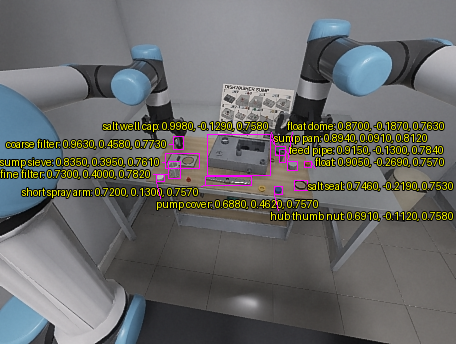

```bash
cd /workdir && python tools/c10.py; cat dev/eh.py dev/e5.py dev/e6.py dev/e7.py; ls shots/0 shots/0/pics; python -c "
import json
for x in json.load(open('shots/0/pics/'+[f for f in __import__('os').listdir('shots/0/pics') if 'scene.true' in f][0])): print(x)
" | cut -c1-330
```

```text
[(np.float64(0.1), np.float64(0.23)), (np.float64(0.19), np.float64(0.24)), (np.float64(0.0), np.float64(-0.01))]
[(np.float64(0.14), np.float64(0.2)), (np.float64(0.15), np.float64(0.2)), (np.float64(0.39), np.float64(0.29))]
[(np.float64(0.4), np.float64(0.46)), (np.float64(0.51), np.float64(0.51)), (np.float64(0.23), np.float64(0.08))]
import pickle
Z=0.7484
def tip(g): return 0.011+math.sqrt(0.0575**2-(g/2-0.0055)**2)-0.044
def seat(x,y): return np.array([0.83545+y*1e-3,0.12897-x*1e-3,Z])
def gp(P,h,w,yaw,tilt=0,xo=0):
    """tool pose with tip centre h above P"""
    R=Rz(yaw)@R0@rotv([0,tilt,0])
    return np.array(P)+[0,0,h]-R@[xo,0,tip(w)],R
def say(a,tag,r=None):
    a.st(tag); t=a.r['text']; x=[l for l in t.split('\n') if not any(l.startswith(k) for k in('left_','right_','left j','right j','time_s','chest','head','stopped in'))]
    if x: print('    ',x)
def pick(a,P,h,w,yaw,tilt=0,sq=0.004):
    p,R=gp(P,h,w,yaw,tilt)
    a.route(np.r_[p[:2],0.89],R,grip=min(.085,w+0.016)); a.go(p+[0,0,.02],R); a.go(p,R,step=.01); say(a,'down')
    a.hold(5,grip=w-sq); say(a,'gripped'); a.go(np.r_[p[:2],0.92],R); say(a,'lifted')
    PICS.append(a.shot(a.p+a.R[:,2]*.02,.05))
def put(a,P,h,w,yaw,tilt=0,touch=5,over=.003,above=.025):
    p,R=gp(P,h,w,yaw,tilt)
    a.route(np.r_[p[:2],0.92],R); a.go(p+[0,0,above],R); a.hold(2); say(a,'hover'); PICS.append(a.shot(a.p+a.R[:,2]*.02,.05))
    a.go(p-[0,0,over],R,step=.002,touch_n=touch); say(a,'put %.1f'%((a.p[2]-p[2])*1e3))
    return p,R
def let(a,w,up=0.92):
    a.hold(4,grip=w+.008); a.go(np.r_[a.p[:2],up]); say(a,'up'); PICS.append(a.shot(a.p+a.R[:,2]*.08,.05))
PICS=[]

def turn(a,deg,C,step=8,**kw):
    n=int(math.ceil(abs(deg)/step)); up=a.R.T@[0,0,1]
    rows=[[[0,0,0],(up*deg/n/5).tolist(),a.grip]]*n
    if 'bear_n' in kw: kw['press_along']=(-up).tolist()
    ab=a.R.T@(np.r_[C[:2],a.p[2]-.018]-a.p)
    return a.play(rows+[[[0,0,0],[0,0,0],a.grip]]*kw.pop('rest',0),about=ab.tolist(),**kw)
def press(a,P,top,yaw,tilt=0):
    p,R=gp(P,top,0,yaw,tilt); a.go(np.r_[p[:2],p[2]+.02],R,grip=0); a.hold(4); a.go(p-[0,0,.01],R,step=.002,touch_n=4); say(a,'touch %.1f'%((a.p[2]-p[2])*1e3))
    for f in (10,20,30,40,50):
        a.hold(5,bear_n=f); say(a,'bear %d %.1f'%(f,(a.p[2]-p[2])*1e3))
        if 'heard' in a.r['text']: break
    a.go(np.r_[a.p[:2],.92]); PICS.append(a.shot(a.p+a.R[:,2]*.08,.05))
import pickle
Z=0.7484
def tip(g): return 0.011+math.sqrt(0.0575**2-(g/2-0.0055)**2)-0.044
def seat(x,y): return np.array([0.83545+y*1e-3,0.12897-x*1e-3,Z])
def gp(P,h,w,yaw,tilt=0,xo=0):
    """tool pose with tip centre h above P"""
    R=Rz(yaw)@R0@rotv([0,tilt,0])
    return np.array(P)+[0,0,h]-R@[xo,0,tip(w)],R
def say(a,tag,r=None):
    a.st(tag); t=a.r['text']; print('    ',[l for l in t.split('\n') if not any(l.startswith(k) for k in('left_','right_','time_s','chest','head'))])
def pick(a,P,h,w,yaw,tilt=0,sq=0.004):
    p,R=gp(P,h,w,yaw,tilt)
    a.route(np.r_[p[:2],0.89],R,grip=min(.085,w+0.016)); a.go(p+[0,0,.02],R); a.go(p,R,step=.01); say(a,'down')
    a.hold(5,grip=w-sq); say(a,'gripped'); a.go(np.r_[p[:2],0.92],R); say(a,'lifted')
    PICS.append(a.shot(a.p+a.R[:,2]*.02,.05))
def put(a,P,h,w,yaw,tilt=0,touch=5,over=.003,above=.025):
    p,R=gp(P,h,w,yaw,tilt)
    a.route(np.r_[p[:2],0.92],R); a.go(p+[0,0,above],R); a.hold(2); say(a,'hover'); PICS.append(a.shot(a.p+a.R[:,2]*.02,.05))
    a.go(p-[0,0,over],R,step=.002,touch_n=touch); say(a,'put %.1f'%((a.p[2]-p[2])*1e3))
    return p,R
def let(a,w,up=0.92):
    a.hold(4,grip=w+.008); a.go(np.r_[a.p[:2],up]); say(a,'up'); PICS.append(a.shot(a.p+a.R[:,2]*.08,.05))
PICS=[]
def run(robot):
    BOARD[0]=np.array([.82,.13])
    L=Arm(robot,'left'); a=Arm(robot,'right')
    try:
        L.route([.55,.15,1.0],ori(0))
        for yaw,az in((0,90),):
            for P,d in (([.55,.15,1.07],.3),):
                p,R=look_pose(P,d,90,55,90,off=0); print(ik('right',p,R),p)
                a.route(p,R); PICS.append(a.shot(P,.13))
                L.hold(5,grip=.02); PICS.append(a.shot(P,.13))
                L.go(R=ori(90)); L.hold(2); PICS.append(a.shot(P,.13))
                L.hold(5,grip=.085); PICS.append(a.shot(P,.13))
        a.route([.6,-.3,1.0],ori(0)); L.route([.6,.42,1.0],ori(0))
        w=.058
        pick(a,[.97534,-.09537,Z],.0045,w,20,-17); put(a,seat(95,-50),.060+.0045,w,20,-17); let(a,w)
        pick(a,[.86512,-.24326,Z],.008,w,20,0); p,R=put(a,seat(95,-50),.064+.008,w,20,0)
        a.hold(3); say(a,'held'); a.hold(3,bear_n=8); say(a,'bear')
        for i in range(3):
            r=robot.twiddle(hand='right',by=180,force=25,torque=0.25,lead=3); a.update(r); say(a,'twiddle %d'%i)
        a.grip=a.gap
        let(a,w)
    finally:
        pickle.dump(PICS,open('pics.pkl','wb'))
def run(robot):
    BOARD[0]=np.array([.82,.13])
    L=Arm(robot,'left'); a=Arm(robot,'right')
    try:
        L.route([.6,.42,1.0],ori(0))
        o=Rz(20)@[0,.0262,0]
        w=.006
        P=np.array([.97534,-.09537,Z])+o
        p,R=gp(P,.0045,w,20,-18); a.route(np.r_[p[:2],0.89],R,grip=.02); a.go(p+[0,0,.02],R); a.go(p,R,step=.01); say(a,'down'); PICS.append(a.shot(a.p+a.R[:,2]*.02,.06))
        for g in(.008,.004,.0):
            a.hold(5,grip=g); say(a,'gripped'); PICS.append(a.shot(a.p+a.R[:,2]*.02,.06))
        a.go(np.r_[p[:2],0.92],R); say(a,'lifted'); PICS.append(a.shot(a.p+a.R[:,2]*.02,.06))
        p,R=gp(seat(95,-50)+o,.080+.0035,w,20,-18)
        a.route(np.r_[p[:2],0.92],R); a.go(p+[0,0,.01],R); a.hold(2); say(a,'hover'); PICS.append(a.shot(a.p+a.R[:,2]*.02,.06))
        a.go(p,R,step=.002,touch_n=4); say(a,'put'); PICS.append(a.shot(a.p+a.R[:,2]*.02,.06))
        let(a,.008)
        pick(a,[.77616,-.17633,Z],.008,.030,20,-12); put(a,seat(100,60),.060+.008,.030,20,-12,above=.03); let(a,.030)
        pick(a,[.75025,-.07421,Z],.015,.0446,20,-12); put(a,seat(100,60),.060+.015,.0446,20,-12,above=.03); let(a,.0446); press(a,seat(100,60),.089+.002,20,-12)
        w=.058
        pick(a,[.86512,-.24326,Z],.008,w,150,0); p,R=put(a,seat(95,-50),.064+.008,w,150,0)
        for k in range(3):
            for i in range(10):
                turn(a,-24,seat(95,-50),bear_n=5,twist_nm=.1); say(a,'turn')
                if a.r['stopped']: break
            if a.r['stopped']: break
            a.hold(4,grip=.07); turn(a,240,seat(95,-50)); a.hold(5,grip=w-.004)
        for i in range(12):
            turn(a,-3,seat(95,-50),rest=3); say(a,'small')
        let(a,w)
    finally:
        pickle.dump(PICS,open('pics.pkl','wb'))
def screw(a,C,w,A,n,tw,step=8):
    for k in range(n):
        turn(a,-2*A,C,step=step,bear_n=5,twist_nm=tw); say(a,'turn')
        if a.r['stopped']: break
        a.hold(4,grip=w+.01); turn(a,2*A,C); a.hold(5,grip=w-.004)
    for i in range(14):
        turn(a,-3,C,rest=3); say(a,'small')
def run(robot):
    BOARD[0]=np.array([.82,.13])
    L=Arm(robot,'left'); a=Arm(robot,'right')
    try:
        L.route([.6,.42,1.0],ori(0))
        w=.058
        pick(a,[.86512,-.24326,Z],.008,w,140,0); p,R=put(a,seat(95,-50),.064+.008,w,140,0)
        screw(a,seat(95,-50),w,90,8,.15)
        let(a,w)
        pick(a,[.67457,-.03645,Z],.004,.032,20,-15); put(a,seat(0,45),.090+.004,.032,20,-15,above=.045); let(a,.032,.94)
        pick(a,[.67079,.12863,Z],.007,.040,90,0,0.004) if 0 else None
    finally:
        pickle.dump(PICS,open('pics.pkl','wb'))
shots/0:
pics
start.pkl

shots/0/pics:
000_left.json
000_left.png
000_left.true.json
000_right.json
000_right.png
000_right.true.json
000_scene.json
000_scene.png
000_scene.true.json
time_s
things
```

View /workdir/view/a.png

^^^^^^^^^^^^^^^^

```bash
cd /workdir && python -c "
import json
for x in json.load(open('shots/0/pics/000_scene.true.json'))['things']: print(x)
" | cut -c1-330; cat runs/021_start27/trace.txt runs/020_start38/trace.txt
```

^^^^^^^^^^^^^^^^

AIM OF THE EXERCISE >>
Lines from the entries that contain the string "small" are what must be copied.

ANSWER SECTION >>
            turn(a,-3,seat(95,-50),rest=3); say(a,'small')
        turn(a,-3,C,rest=3); say(a,'small')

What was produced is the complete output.